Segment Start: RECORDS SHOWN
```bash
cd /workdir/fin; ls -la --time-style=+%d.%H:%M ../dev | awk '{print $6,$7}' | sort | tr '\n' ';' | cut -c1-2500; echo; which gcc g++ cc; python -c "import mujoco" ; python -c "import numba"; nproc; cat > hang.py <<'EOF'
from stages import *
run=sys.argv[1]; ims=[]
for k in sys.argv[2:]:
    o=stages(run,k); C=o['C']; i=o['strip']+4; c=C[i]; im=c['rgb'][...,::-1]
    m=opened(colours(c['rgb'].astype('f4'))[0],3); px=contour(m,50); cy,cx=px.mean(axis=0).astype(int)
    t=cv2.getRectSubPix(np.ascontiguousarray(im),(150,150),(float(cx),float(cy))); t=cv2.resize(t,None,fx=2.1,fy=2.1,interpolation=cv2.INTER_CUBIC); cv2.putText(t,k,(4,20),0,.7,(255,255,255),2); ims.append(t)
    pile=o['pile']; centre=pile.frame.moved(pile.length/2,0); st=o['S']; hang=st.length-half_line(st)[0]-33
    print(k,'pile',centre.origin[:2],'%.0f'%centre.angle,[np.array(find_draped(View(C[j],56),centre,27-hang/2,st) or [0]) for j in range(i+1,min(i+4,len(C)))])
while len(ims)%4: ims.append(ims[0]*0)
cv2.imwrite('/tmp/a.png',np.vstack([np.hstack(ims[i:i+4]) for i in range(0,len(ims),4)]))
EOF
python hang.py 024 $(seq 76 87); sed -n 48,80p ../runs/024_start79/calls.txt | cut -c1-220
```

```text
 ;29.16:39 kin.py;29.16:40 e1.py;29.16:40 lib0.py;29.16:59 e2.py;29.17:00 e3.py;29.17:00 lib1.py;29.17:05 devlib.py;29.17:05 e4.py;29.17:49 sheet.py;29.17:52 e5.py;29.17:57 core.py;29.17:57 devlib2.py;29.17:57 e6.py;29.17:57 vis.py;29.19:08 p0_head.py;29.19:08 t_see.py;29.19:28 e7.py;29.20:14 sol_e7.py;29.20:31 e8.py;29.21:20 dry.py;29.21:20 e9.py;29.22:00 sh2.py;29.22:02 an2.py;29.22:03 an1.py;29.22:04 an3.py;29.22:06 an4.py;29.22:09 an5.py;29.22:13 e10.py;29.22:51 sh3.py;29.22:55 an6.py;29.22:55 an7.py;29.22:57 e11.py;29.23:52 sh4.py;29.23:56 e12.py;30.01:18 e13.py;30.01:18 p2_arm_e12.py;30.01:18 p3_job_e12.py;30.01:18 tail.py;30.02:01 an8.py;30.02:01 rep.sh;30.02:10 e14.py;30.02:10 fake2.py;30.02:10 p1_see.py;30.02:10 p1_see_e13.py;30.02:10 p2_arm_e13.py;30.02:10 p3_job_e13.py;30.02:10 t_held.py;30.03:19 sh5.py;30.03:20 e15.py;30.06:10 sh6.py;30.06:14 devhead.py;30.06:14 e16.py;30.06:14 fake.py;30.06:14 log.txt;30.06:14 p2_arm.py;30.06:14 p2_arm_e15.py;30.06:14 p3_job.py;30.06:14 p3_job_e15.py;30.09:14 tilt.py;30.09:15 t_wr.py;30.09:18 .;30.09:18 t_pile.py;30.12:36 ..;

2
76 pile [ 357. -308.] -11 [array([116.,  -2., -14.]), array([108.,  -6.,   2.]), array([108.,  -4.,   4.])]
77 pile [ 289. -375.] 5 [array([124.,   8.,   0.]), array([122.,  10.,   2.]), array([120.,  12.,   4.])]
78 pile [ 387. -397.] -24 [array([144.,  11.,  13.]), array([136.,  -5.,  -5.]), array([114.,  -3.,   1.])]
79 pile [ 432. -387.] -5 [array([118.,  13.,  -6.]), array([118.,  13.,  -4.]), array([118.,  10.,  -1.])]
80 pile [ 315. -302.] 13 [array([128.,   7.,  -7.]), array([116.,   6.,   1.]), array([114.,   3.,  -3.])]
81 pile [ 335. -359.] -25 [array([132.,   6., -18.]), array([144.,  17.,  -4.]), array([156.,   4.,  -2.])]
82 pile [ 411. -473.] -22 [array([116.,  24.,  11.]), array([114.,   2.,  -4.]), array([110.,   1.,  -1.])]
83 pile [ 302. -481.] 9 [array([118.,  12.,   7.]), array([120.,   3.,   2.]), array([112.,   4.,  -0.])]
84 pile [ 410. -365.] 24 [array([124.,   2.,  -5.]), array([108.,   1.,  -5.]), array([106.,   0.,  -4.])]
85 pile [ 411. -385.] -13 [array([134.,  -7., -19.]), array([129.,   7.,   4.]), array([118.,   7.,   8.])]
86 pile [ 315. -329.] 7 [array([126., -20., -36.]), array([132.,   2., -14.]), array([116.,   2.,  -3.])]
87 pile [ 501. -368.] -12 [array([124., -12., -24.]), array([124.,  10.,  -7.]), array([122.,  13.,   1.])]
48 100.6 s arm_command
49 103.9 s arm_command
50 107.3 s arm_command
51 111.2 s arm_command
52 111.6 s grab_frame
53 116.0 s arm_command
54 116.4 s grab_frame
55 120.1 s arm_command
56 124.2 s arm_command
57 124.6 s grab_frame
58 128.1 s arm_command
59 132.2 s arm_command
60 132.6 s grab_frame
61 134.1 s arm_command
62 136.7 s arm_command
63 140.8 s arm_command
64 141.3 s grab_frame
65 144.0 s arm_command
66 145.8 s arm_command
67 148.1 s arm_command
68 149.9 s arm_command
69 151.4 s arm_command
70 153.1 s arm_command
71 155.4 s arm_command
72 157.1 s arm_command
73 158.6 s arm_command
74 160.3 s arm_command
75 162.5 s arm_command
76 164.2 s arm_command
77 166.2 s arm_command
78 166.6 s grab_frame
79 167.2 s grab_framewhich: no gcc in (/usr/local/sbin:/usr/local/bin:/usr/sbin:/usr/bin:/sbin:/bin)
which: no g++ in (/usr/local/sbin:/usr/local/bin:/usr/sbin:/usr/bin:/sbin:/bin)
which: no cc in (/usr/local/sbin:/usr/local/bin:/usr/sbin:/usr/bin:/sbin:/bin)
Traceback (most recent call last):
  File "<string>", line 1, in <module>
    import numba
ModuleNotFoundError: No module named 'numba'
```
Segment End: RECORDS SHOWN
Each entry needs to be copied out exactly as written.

```bash
cd /workdir/fin; ls -la --time-style=+%d.%H:%M ../dev | awk '{print $6,$7}' | sort | tr '\n' ';' | cut -c1-2500; echo; which gcc g++ cc; python -c "import mujoco" ; python -c "import numba"; nproc; cat > hang.py <<'EOF'
from stages import *
run=sys.argv[1]; ims=[]
for k in sys.argv[2:]:
    o=stages(run,k); C=o['C']; i=o['strip']+4; c=C[i]; im=c['rgb'][...,::-1]
    m=opened(colours(c['rgb'].astype('f4'))[0],3); px=contour(m,50); cy,cx=px.mean(axis=0).astype(int)
    t=cv2.getRectSubPix(np.ascontiguousarray(im),(150,150),(float(cx),float(cy))); t=cv2.resize(t,None,fx=2.1,fy=2.1,interpolation=cv2.INTER_CUBIC); cv2.putText(t,k,(4,20),0,.7,(255,255,255),2); ims.append(t)
    pile=o['pile']; centre=pile.frame.moved(pile.length/2,0); st=o['S']; hang=st.length-half_line(st)[0]-33
    print(k,'pile',centre.origin[:2],'%.0f'%centre.angle,[np.array(find_draped(View(C[j],56),centre,27-hang/2,st) or [0]) for j in range(i+1,min(i+4,len(C)))])
while len(ims)%4: ims.append(ims[0]*0)
cv2.imwrite('/tmp/a.png',np.vstack([np.hstack(ims[i:i+4]) for i in range(0,len(ims),4)]))
EOF
python hang.py 024 $(seq 76 87); sed -n 48,80p ../runs/024_start79/calls.txt | cut -c1-220
```

```text
 ;29.16:39 kin.py;29.16:40 e1.py;29.16:40 lib0.py;29.16:59 e2.py;29.17:00 e3.py;29.17:00 lib1.py;29.17:05 devlib.py;29.17:05 e4.py;29.17:49 sheet.py;29.17:52 e5.py;29.17:57 core.py;29.17:57 devlib2.py;29.17:57 e6.py;29.17:57 vis.py;29.19:08 p0_head.py;29.19:08 t_see.py;29.19:28 e7.py;29.20:14 sol_e7.py;29.20:31 e8.py;29.21:20 dry.py;29.21:20 e9.py;29.22:00 sh2.py;29.22:02 an2.py;29.22:03 an1.py;29.22:04 an3.py;29.22:06 an4.py;29.22:09 an5.py;29.22:13 e10.py;29.22:51 sh3.py;29.22:55 an6.py;29.22:55 an7.py;29.22:57 e11.py;29.23:52 sh4.py;29.23:56 e12.py;30.01:18 e13.py;30.01:18 p2_arm_e12.py;30.01:18 p3_job_e12.py;30.01:18 tail.py;30.02:01 an8.py;30.02:01 rep.sh;30.02:10 e14.py;30.02:10 fake2.py;30.02:10 p1_see.py;30.02:10 p1_see_e13.py;30.02:10 p2_arm_e13.py;30.02:10 p3_job_e13.py;30.02:10 t_held.py;30.03:19 sh5.py;30.03:20 e15.py;30.06:10 sh6.py;30.06:14 devhead.py;30.06:14 e16.py;30.06:14 fake.py;30.06:14 log.txt;30.06:14 p2_arm.py;30.06:14 p2_arm_e15.py;30.06:14 p3_job.py;30.06:14 p3_job_e15.py;30.09:14 tilt.py;30.09:15 t_wr.py;30.09:18 .;30.09:18 t_pile.py;30.12:36 ..;

2
76 pile [ 357. -308.] -11 [array([116.,  -2., -14.]), array([108.,  -6.,   2.]), array([108.,  -4.,   4.])]
77 pile [ 289. -375.] 5 [array([124.,   8.,   0.]), array([122.,  10.,   2.]), array([120.,  12.,   4.])]
78 pile [ 387. -397.] -24 [array([144.,  11.,  13.]), array([136.,  -5.,  -5.]), array([114.,  -3.,   1.])]
79 pile [ 432. -387.] -5 [array([118.,  13.,  -6.]), array([118.,  13.,  -4.]), array([118.,  10.,  -1.])]
80 pile [ 315. -302.] 13 [array([128.,   7.,  -7.]), array([116.,   6.,   1.]), array([114.,   3.,  -3.])]
81 pile [ 335. -359.] -25 [array([132.,   6., -18.]), array([144.,  17.,  -4.]), array([156.,   4.,  -2.])]
82 pile [ 411. -473.] -22 [array([116.,  24.,  11.]), array([114.,   2.,  -4.]), array([110.,   1.,  -1.])]
83 pile [ 302. -481.] 9 [array([118.,  12.,   7.]), array([120.,   3.,   2.]), array([112.,   4.,  -0.])]
84 pile [ 410. -365.] 24 [array([124.,   2.,  -5.]), array([108.,   1.,  -5.]), array([106.,   0.,  -4.])]
85 pile [ 411. -385.] -13 [array([134.,  -7., -19.]), array([129.,   7.,   4.]), array([118.,   7.,   8.])]
86 pile [ 315. -329.] 7 [array([126., -20., -36.]), array([132.,   2., -14.]), array([116.,   2.,  -3.])]
87 pile [ 501. -368.] -12 [array([124., -12., -24.]), array([124.,  10.,  -7.]), array([122.,  13.,   1.])]
48 100.6 s arm_command
49 103.9 s arm_command
50 107.3 s arm_command
51 111.2 s arm_command
52 111.6 s grab_frame
53 116.0 s arm_command
54 116.4 s grab_frame
55 120.1 s arm_command
56 124.2 s arm_command
57 124.6 s grab_frame
58 128.1 s arm_command
59 132.2 s arm_command
60 132.6 s grab_frame
61 134.1 s arm_command
62 136.7 s arm_command
63 140.8 s arm_command
64 141.3 s grab_frame
65 144.0 s arm_command
66 145.8 s arm_command
67 148.1 s arm_command
68 149.9 s arm_command
69 151.4 s arm_command
70 153.1 s arm_command
71 155.4 s arm_command
72 157.1 s arm_command
73 158.6 s arm_command
74 160.3 s arm_command
75 162.5 s arm_command
76 164.2 s arm_command
77 166.2 s arm_command
78 166.6 s grab_frame
79 167.2 s grab_framewhich: no gcc in (/usr/local/sbin:/usr/local/bin:/usr/sbin:/usr/bin:/sbin:/bin)
which: no g++ in (/usr/local/sbin:/usr/local/bin:/usr/sbin:/usr/bin:/sbin:/bin)
which: no cc in (/usr/local/sbin:/usr/local/bin:/usr/sbin:/usr/bin:/sbin:/bin)
Traceback (most recent call last):
  File "<string>", line 1, in <module>
    import numba
ModuleNotFoundError: No module named 'numba'
```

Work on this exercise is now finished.